Belgium Opposes EU’s Plan to Use Frozen Russian Funds for Ukraine Loan

Belgium Opposes EU’s Plan to Use Frozen Russian Funds for Ukraine Loan

Belgian Prime Minister Bart De Wever has sharply criticized the European Union’s proposal to use frozen Russian assets to fund a €14,000 billion loan for Ukraine. In a strongly-worded letter to EU Commission President Ursula von der Leyen, De Wever warned that the plan could jeopardize prospects for a peace deal with Russia and expose Belgium to significant legal threats. The PM argued that leveraging frozen Russian state assets held at Brussels-based Euroclear as collateral for a “reparations loan” would remove a crucial bargaining tool in any potential settlement with Moscow.

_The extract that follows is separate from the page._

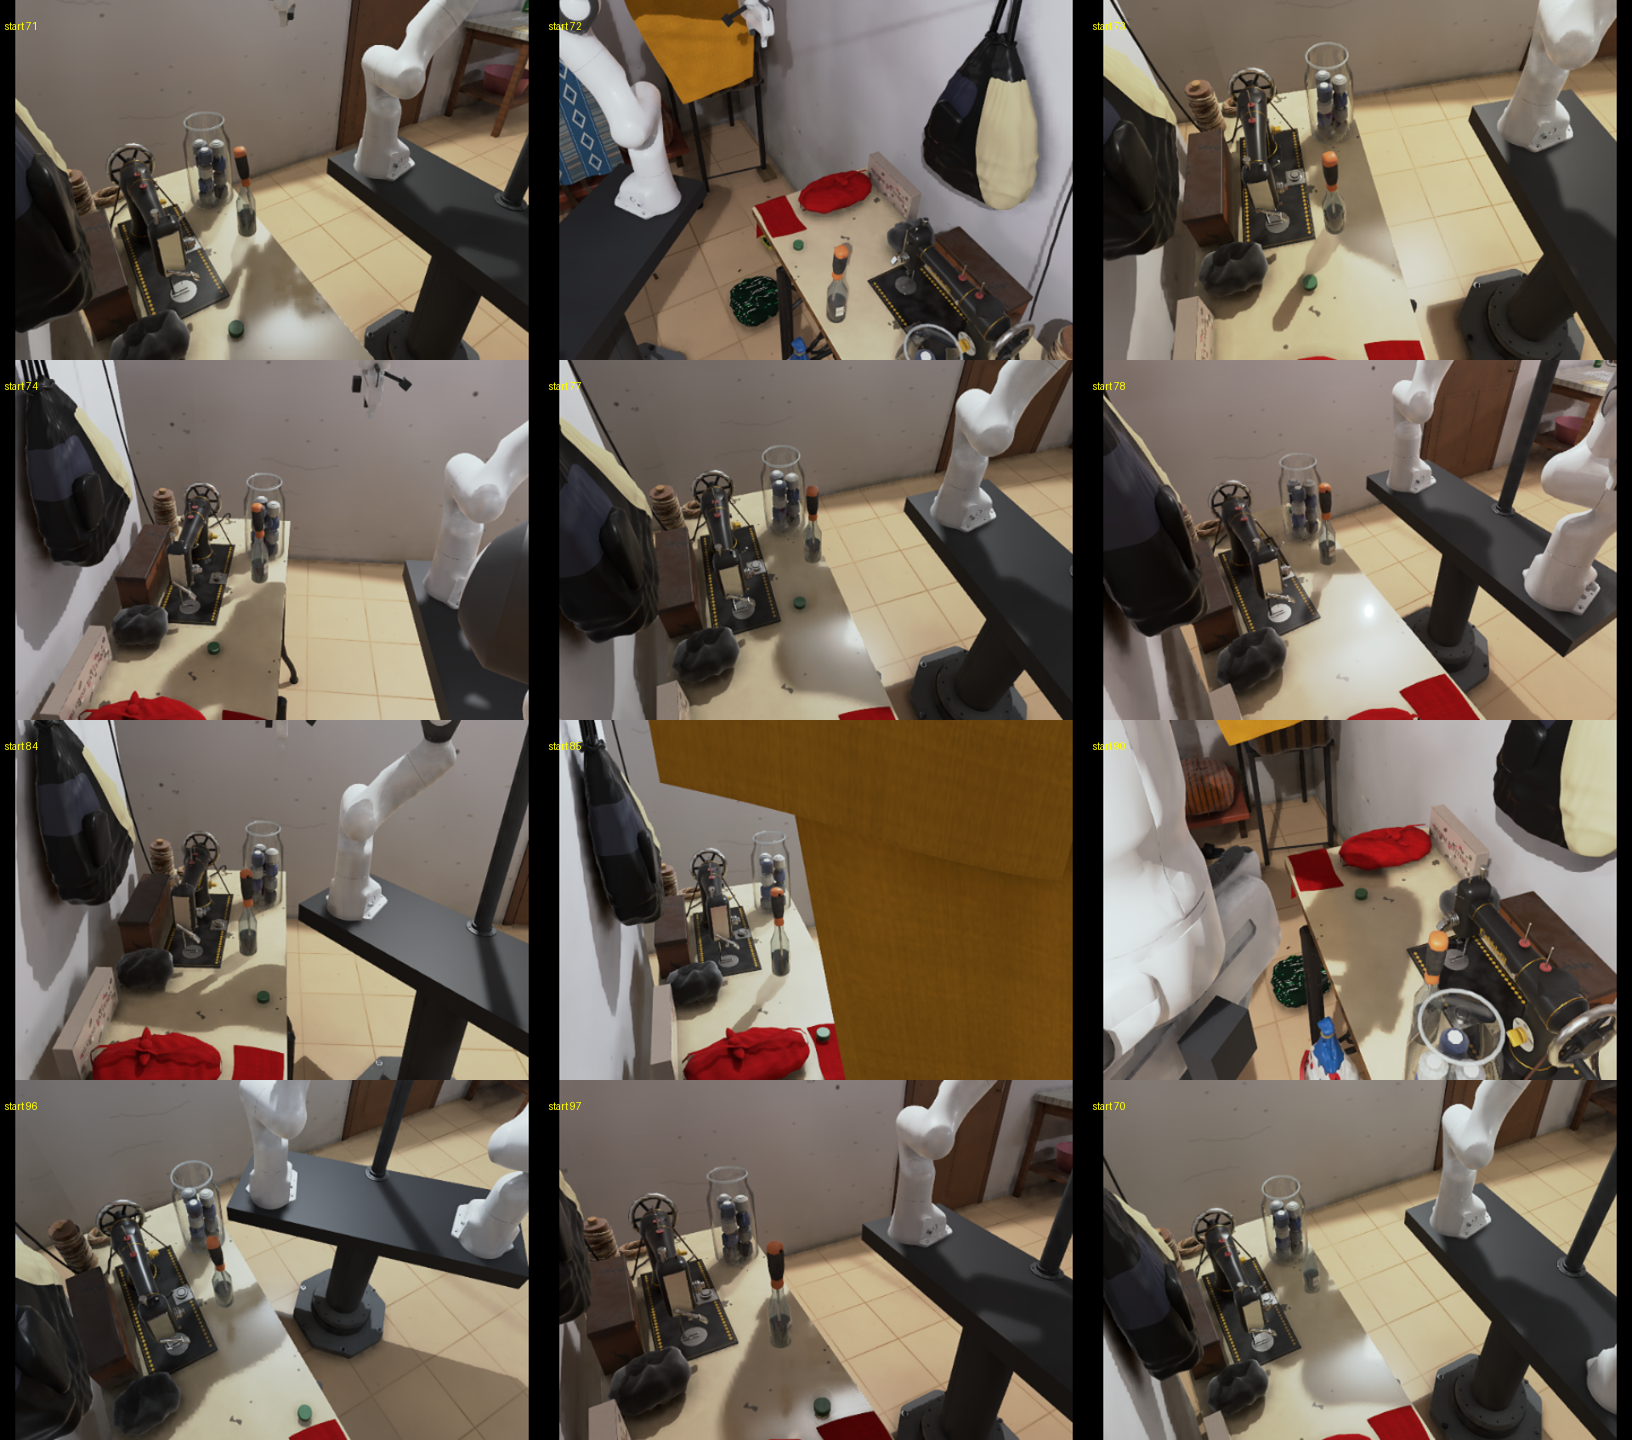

De Wever emphasized that hastily proceeding with the proposed scheme could inadvertently prevent the EU from reaching a peace agreement, with potential collateral damage including Belgium facing legal claims for the return of its sovereign assets. He warned that if Russia were to challenge the move, Belgium could find itself in a precarious legal position, with the country potentially being viewed as having wrongfully taken the assets.

In addition to the legal risks, De Wever cautioned that the plan could trigger turmoil in EU financial markets, as the utilization of frozen assets for such a loan might be perceived as an act of economic aggression. The controversy has sparked broader debates within the EU about the ethical and legal implications of using frozen Russian assets for Ukraine’s financial support.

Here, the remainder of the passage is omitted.